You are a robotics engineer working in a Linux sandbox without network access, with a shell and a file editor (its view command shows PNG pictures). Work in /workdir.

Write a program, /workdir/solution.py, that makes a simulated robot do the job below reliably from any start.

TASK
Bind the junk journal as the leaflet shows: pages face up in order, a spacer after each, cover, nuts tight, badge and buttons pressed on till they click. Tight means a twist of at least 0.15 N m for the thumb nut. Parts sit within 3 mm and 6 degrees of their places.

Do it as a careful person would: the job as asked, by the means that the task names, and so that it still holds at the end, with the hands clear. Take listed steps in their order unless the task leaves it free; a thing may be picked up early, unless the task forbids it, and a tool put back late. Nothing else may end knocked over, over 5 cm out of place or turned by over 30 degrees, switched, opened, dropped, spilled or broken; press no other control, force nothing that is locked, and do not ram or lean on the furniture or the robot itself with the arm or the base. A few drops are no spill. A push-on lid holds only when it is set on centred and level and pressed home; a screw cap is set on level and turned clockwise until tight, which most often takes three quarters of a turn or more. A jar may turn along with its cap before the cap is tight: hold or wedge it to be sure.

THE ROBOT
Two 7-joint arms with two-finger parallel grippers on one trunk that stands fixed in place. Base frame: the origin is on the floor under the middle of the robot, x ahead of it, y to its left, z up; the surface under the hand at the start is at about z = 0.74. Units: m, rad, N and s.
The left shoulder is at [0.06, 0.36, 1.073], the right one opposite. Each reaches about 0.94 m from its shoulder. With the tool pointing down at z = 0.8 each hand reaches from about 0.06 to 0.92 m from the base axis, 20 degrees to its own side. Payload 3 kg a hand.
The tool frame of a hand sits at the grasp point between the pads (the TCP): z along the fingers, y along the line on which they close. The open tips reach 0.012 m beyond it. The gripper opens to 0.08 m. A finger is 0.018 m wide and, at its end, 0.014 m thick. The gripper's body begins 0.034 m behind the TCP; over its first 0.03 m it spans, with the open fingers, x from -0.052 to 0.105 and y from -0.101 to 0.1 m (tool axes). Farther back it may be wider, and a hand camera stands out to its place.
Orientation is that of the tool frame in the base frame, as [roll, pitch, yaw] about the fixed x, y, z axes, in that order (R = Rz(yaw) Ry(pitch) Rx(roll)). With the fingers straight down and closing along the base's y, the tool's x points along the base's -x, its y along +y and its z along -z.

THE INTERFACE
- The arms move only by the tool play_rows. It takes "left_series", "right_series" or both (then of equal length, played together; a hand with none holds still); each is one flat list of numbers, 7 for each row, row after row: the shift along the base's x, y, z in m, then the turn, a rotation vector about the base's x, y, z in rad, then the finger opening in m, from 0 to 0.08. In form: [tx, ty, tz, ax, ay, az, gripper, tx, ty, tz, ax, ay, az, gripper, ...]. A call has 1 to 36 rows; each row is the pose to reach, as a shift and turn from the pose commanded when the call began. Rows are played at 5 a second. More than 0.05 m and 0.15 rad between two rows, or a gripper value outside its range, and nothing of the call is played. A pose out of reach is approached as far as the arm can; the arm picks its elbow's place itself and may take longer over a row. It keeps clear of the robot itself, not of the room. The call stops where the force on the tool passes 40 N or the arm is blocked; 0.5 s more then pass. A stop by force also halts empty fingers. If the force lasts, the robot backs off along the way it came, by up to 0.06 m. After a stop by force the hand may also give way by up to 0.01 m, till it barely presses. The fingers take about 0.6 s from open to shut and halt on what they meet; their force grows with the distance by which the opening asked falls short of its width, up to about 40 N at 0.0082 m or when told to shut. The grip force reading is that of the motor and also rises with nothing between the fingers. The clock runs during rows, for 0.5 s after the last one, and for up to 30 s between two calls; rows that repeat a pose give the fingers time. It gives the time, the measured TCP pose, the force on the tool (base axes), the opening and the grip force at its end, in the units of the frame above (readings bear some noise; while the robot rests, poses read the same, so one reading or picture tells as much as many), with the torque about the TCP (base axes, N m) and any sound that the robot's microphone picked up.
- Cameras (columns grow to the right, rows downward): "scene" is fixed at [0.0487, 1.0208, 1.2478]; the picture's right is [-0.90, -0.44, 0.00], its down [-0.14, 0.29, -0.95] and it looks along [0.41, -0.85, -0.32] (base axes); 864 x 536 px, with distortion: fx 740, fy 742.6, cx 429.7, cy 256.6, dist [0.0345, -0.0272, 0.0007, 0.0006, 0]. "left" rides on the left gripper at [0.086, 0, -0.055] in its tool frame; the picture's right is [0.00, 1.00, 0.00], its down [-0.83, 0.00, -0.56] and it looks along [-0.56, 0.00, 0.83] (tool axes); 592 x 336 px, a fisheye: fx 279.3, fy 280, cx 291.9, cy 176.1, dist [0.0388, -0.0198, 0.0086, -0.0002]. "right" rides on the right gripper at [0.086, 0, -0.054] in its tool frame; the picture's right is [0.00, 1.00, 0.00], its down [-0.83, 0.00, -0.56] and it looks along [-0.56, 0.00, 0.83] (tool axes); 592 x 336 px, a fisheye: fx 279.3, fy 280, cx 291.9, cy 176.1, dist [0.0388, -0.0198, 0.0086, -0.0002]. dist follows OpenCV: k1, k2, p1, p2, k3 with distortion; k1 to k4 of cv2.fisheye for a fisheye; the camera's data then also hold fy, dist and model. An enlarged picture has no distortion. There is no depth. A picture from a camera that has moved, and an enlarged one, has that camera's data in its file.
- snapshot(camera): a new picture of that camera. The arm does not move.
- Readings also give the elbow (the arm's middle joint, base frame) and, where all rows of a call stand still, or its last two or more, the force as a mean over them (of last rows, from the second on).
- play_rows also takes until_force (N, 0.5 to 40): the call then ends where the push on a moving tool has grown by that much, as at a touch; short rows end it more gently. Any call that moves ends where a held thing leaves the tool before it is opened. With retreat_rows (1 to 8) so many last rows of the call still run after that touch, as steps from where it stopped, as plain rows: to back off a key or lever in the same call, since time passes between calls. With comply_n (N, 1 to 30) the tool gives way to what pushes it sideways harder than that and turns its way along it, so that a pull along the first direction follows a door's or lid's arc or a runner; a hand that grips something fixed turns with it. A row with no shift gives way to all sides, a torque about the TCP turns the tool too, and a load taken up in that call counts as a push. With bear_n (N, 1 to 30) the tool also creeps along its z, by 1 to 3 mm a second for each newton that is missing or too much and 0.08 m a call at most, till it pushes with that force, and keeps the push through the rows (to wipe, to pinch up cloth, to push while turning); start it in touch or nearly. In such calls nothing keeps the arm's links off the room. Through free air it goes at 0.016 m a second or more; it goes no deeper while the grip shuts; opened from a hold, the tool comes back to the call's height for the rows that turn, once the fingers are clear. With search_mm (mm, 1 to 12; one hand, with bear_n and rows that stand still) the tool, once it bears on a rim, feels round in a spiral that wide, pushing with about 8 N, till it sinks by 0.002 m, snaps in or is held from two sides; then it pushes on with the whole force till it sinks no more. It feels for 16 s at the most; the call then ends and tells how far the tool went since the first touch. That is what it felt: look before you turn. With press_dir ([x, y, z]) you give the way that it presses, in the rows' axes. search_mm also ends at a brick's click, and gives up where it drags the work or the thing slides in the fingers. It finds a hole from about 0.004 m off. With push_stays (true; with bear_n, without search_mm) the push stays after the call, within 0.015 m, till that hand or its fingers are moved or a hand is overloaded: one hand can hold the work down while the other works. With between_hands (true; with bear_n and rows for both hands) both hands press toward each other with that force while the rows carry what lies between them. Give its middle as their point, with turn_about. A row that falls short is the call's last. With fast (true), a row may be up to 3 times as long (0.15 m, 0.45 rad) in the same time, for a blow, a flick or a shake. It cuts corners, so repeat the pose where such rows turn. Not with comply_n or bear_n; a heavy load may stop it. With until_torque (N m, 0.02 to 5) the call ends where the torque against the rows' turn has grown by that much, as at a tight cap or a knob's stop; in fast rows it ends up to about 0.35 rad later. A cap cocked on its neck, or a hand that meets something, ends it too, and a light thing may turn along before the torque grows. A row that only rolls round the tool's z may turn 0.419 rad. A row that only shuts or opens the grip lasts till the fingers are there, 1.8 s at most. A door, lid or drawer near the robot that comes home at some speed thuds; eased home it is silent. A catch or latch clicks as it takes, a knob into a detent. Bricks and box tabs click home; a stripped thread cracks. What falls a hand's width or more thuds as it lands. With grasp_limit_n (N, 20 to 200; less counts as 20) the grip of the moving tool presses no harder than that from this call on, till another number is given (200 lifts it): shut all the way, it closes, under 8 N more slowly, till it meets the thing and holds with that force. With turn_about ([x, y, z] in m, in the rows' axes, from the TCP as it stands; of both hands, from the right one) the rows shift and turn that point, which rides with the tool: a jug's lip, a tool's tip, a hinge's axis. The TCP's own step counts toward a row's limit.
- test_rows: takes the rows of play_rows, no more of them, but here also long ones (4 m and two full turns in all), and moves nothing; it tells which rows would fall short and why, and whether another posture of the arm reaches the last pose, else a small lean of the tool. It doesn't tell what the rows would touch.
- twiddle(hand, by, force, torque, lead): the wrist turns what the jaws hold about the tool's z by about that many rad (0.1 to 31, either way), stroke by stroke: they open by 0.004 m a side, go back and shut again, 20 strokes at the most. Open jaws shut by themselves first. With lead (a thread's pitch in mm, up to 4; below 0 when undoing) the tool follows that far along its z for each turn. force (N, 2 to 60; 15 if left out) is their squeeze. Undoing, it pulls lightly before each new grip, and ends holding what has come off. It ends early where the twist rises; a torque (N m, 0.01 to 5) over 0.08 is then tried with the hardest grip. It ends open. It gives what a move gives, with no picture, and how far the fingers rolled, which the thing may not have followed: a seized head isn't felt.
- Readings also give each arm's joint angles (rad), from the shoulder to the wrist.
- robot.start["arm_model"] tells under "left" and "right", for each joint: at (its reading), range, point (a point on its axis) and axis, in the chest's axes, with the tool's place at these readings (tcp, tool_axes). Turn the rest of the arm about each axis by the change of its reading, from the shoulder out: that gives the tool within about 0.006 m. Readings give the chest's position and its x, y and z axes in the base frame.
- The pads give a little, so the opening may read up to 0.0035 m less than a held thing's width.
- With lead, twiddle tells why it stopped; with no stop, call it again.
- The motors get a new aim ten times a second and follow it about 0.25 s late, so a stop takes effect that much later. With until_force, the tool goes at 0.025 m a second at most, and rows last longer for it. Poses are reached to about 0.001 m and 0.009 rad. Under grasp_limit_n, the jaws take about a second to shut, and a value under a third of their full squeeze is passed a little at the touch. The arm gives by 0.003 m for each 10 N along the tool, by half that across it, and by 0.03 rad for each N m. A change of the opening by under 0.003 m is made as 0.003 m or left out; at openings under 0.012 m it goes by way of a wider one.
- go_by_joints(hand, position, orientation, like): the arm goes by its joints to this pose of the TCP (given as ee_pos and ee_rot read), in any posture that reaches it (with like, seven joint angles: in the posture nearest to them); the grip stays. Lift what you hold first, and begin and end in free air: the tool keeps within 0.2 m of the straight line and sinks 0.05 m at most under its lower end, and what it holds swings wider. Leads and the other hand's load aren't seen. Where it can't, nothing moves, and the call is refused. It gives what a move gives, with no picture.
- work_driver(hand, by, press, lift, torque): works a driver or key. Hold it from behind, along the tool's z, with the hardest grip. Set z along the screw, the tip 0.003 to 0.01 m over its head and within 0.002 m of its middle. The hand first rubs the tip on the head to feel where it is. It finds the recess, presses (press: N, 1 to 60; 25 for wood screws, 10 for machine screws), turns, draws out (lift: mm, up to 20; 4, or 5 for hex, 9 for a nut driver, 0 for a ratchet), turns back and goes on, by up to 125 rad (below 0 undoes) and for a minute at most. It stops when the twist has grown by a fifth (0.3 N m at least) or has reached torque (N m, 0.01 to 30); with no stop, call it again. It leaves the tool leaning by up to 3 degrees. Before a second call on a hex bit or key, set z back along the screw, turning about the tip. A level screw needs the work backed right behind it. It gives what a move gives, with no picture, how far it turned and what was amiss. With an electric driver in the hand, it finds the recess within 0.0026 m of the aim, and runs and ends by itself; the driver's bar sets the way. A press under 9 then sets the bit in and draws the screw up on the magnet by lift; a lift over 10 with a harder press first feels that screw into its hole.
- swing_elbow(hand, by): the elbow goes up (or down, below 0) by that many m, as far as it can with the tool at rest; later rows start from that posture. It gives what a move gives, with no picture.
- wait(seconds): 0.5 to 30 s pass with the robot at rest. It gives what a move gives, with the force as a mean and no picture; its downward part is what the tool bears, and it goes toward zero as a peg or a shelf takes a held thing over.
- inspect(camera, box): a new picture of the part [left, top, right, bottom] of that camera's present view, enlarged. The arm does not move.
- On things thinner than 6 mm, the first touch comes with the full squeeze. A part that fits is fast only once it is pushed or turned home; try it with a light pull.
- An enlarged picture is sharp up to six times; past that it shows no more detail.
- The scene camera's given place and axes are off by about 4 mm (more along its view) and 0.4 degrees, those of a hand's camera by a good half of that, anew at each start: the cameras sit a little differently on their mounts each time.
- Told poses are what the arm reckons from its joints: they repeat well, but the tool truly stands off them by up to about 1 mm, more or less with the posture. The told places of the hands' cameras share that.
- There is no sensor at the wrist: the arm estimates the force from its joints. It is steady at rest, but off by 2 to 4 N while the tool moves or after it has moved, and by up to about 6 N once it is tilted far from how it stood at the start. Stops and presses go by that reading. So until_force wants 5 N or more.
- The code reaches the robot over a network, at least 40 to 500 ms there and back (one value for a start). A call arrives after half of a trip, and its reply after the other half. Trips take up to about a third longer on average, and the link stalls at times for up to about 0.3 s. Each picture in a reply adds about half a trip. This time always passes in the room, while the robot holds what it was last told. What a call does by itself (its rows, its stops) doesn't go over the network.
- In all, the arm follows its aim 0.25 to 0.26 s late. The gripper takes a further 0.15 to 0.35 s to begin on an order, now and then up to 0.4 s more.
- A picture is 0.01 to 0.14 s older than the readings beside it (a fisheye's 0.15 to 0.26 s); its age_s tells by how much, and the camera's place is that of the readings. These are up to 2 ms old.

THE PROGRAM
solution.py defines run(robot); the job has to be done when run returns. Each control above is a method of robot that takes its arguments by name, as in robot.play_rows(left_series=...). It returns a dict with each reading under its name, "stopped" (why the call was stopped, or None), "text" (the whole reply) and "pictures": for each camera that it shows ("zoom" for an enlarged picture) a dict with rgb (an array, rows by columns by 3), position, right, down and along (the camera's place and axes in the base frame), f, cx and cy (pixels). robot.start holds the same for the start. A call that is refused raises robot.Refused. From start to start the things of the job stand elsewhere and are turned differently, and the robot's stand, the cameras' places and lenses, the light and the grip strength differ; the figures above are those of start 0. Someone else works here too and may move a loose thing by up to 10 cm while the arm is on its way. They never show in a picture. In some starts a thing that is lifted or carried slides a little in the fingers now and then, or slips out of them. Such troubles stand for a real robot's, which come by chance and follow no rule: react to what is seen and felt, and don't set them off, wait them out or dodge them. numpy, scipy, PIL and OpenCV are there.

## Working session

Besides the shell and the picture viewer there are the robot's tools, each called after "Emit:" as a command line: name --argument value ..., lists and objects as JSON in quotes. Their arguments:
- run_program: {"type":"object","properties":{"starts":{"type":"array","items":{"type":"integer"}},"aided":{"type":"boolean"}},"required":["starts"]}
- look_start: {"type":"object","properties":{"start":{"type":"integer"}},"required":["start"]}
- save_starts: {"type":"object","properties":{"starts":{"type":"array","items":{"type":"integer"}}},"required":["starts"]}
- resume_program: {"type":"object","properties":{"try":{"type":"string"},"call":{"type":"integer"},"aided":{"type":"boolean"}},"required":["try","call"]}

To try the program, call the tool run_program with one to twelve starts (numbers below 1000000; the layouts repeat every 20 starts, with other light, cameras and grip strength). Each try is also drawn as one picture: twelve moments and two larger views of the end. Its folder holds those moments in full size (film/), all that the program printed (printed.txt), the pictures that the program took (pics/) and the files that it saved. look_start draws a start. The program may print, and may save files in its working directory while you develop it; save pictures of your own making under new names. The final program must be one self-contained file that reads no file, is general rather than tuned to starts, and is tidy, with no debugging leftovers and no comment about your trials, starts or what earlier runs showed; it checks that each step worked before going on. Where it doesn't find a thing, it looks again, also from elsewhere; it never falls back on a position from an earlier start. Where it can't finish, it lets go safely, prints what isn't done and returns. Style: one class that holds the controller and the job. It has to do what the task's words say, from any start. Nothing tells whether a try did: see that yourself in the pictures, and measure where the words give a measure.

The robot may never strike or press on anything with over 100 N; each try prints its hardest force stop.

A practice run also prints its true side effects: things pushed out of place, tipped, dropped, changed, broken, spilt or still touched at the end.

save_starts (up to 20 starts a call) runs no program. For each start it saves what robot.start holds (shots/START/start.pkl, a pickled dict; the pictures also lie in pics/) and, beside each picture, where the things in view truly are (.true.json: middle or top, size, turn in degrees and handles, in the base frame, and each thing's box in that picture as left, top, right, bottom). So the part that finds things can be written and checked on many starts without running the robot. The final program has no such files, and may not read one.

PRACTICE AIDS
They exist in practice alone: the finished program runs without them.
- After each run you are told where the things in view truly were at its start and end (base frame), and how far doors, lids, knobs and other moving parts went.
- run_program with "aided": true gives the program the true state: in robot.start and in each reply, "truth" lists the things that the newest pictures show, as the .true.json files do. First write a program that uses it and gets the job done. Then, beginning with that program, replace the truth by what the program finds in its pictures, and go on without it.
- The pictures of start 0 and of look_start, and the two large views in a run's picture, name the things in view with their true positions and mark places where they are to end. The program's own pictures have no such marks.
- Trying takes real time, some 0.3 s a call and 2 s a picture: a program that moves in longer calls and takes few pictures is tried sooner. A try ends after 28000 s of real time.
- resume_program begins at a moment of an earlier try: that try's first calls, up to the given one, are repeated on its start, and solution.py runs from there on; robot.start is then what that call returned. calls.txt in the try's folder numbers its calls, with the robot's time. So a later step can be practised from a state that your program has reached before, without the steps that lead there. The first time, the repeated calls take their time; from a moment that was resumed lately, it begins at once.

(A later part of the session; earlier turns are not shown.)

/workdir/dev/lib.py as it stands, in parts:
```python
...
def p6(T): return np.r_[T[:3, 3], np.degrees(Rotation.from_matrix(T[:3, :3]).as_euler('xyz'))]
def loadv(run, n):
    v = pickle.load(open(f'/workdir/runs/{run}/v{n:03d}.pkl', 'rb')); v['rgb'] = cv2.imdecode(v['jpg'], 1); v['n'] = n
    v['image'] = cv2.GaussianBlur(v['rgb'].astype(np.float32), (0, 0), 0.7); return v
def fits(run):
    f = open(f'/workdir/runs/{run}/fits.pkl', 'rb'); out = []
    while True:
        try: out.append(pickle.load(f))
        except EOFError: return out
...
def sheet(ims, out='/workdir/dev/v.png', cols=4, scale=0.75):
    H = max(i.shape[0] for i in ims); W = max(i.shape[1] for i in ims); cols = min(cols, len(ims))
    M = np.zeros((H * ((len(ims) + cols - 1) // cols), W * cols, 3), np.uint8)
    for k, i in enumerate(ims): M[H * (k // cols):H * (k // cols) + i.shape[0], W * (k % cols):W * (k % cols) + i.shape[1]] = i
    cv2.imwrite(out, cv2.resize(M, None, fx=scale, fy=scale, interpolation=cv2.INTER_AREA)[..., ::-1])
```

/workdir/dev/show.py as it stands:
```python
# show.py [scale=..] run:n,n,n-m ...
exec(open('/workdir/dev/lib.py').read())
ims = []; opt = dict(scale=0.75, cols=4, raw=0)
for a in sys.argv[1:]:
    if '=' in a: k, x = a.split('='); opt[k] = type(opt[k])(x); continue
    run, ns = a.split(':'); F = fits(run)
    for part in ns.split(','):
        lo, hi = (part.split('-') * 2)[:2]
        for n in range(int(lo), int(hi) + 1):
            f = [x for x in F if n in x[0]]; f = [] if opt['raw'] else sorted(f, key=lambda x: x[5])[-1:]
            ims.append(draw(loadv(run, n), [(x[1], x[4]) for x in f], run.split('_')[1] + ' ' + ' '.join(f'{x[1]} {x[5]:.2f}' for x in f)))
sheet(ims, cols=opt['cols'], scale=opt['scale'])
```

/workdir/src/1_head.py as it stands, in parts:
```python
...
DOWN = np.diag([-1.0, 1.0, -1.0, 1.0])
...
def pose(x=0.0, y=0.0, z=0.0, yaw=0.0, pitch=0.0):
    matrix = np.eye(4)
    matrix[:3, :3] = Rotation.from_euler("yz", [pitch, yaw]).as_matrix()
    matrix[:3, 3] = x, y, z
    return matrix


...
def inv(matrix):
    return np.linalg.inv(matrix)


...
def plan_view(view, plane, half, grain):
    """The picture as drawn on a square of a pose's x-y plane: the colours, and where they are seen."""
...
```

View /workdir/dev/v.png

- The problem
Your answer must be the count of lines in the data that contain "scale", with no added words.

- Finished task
5